Один он и никого рядом.
– Тогда так‚ – объявил на уходе. – Ваша очередь шестая.
А псих снова завалился в блаженство.
– Я какая была? – сказала она на это. – Я такая была. Строгая. Гордая. Самостоятельная. Первой в классе лифчик надела. Меня за это в совет отряда выбрали. Со мной за это мальчики танцевали. Обнимут – ладонь кладут на пуговки.
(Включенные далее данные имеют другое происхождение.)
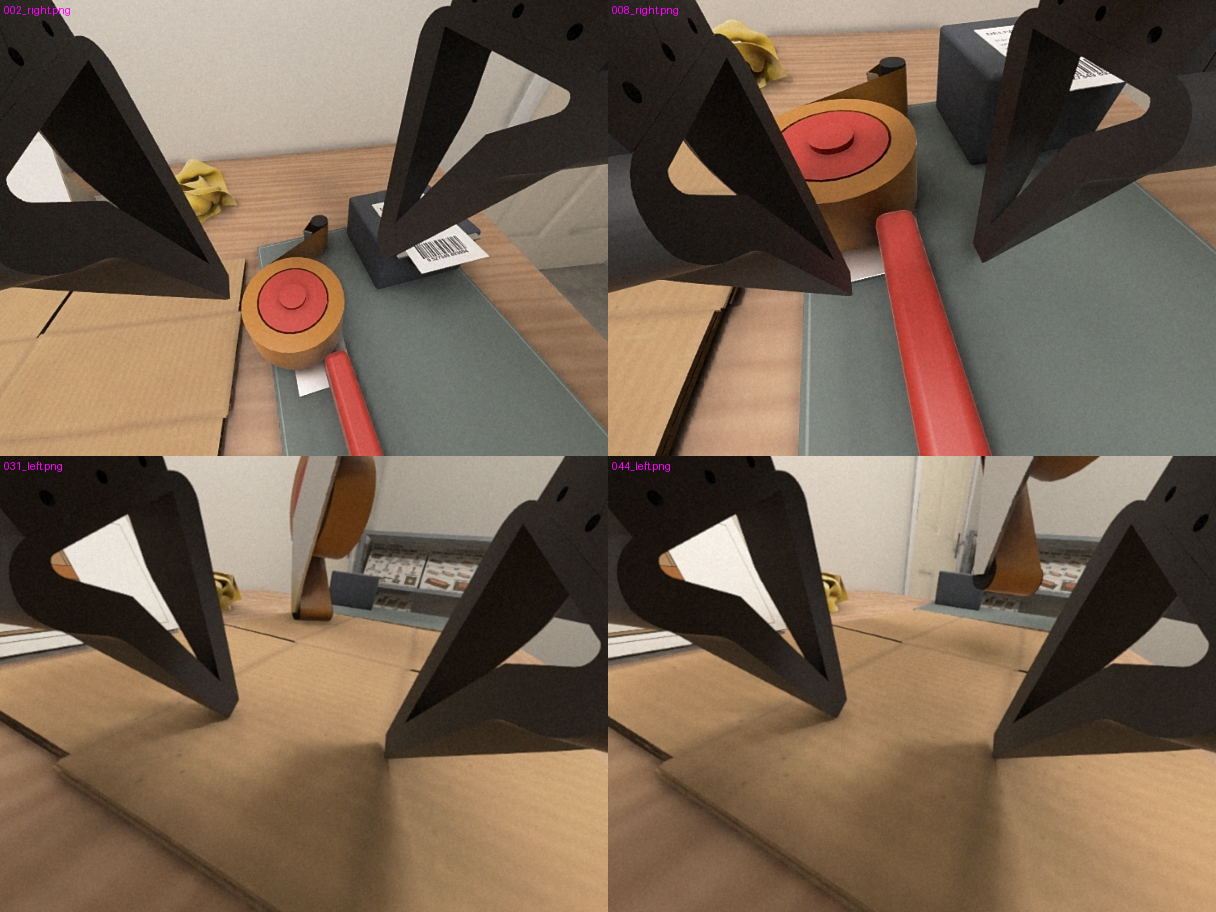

Ходит в гости по необходимости‚ под руку с тщеславным мужчиной‚ которому она принадлежит по ночам‚ ест‚ улыбается‚ поддерживает беседу‚ произносит многозначительные 'О' и 'Ах'‚ а сама пихает их всех злорадно в дерюжный мешок‚ утрамбовывает плотно‚ и узлом-узлом‚ тугим узлом‚ и на чердак‚ на чердак‚ в самый далекий угол‚ где ломаный хлам‚ труха-шелуха‚ мышиный помет. Они хороводятся вокруг‚ фуфырятся за столом‚ распускают павлиньи хвосты‚ рассыпают перлы отработанного остроумия‚ тужатся и пыжатся сверх меры посреди бронзы-хрусталя-керамики‚ а сами давно уж в мешке‚ в дерюжном мешке‚ на чердаке‚ в пыльном углу‚ за стропилами: ах‚ какое наслаждение! Выходит из-за обильного стола‚ – 'Дорогая‚ тебе плохо?' – 'Мне хорошо‚ дорогой'‚ – надушенная и наряженная‚ соблазнительная и неприступная‚ осмотренная‚ как опробованная‚ спереди и сзади‚ заходит в их туалеты с меховыми подстилочками‚ материт-проклинает по-черному‚ выплевывает из себя всю их еду: 'Ничего мне вашего не надо!' А назавтра иной дом‚ иная компания‚ иной туалет с теми же подстилочками: 'Ничего мне вашего не надо!' И опять назавтра: 'Не надо мне! Ничего!..' И редкие – когда совсем уж невмоготу – посиделки втроем‚ в темноте‚ на низкой тахте‚ за бесконечной сигаретой: Беба-давалка‚ ненужная ее подруга‚ душная женщина с мохнатостью под мышками‚ да Фима-дурак‚ который хорош тем‚ что никому не мешает‚ да она‚ грустная и притихшая: не надо притворяться‚ краситься-наряжаться‚ показывать себя в лучшем виде‚ – для Фимы сойдет и так. Сидят‚ накуриваются до одури‚ потом кофе попьют‚ потом песни споют, жалобно‚ по-бабьи‚ втроем с Фимой: 'Милой Шура‚ я твоя‚ куда хошь девай меня...'‚ потом он их пожалеет.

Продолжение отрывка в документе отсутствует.